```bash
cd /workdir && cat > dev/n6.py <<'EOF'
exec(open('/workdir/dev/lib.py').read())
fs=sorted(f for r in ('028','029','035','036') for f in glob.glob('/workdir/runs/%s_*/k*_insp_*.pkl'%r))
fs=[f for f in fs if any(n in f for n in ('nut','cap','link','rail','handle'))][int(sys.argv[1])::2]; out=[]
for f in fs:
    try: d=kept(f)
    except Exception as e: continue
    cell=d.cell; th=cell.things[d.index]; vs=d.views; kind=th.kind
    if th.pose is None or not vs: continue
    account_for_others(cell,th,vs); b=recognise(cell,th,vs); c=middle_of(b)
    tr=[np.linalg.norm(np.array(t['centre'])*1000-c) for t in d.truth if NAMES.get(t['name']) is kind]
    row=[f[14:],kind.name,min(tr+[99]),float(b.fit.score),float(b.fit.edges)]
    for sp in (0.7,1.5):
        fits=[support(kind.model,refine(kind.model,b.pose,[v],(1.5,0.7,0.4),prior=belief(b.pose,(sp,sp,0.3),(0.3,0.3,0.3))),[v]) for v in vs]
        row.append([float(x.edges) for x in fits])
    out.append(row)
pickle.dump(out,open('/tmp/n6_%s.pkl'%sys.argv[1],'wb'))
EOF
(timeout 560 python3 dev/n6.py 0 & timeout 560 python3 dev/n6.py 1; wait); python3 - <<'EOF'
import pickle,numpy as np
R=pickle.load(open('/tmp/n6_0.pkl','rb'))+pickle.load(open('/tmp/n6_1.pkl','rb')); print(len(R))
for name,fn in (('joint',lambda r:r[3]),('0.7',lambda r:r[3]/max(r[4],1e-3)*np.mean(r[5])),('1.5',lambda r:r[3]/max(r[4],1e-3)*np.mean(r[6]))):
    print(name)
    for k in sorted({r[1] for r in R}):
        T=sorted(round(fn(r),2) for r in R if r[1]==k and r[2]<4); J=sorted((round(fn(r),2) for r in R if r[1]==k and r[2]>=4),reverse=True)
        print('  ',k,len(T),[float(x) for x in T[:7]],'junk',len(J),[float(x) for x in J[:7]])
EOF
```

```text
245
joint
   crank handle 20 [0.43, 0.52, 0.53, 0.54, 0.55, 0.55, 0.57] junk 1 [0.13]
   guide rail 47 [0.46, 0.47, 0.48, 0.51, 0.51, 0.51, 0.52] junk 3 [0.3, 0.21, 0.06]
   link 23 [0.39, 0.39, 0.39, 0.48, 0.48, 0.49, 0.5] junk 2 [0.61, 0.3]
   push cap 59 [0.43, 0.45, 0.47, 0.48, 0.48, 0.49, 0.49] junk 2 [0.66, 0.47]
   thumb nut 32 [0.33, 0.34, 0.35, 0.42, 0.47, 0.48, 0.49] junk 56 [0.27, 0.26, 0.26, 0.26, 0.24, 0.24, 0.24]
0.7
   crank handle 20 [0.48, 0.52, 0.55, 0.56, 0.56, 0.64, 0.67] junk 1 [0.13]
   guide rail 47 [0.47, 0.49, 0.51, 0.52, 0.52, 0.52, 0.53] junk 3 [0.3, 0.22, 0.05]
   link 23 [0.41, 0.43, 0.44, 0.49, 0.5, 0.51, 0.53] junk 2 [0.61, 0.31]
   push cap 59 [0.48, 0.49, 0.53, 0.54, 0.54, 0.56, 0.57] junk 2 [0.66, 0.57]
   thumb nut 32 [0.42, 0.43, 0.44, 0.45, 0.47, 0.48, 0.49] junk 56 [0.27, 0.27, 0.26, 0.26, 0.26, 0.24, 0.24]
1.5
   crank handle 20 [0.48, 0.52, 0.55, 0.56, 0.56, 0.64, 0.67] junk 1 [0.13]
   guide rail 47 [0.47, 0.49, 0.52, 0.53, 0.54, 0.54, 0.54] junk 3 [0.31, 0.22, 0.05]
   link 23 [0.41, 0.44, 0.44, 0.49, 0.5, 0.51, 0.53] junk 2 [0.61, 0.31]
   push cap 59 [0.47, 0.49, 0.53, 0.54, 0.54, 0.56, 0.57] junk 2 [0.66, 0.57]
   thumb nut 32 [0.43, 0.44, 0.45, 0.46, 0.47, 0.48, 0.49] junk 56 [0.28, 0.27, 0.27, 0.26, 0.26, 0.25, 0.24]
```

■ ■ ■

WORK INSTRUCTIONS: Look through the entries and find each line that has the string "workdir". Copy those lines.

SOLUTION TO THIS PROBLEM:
cd /workdir && cat > dev/n6.py <<'EOF'
exec(open('/workdir/dev/lib.py').read())
fs=sorted(f for r in ('028','029','035','036') for f in glob.glob('/workdir/runs/%s_*/k*_insp_*.pkl'%r))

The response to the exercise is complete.